A lo largo de su Historia, Estados Unidos ha tenido que enfrentarse a terribles retos como, por ejemplo, cuando en 1861 los nacionalistas sureños pretendieron la secesión temerosos de que la institución de la esclavitud –presente, por ejemplo, en las colonias de naciones como España o Bélgica– fuera abolida. A pesar de la gallardía innegable de los ejércitos sureños, sólo una potencia reconoció como estado a los secesionistas y no fue otra que el estado Vaticano que siempre ha apoyado los intentos de disgregación de las naciones en distintas partes del mundo incluida España que sigue padeciendo esa circunstancia a día de hoy.

Sin embargo, vez tras vez, el sistema norteamericano, concebido a partir de la cosmovisión puritana salió vencedor de las peores pruebas.

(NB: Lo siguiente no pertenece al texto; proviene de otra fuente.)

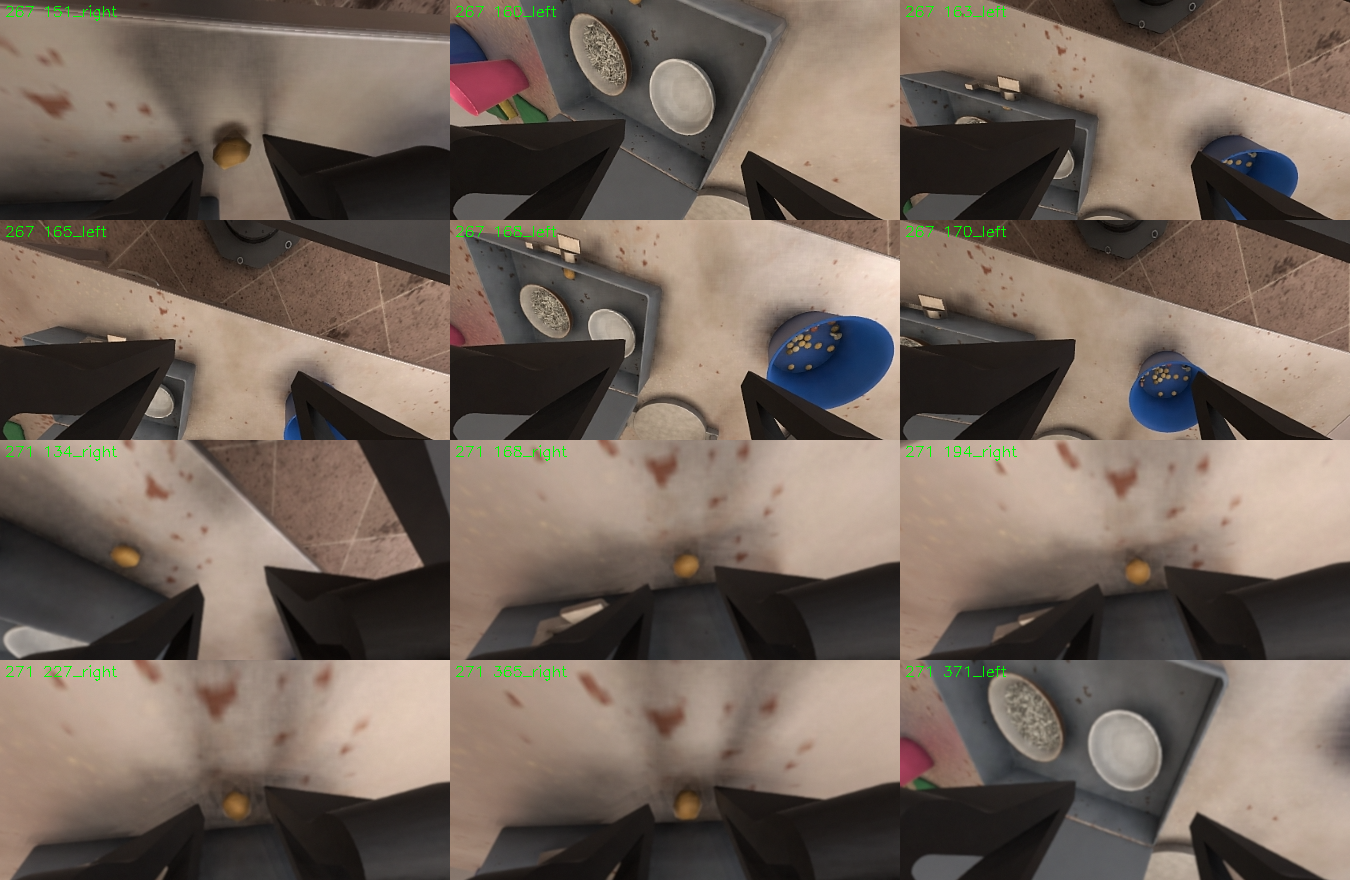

Y fue así porque sus bases eran colosalmente sólidas y arrancaban de valores contenidos en la misma Biblia, algo que, por desgracia, no ha sucedido jamás en el sur del continente americano ni tampoco en buena parte de la Vieja Europa.

Disto mucho –quizá porque comparto el pesimismo antropológico de los puritanos– de mantener una visión idealizada de la realidad. A decir verdad, soy muy consciente de que no son pocos los riesgos con los que la democracia norteamericana se enfrenta a día de hoy. La existencia de un complejo militar-industrial –al que se refirió el nada sospechoso general Eisenhower en su despedida presidencial– que decide por pura codicia y no con especial sensatez la marcha de la política exterior; el peso cada vez más agobiante del big money en los procesos electorales; la concentración de medios de comunicación al servicio del establishment, el intento de crear monopolios económicos que desafían la ley, pero que no reciben respuesta; la existencia de poderosos lobbies nacionales y extranjeros que marcan una política exterior contraria a los intereses del pueblo norteamericano o el intento de convertir a Estados Unidos en un peón esencial, pero peón, a fin de cuentas, de la agenda globalista son sólo algunos de los terribles escollos que amenazan el buen transcurrir futuro de los Estados Unidos.

Sin embargo, a pesar de todo, con sus humanas limitaciones, con sus partes oscuras, con sus carencias perfectibles, el sistema norteamericano sigue siendo un ejemplo para cualquier sociedad que aspire a vivir no al servicio de las castas privilegiadas sino en libertad. Sigue siendo así aunque tenga ya más de veinticuatro décadas de rodaje y lo seguirá siendo mientras las bases asentadas por los puritanos continúen en pie.

En esa circunstancia ciertamente prodigiosa sólo puede verse el cumplimiento de la esperanza de Lincoln que señaló en Gettysburg que, bajo Dios, el gobierno del pueblo, por el pueblo y para el pueblo no desaparecería de la faz de la tierra. También es obligado contemplar la enésima corroboración de que determinada cosmovisión, perseguida a sangre y fuego por la Contrarreforma, proporciona libertad y prosperidad a las naciones que la abrazan.

Feliz cumpleaños, Estados Unidos, y ¡que Dios bendiga a América!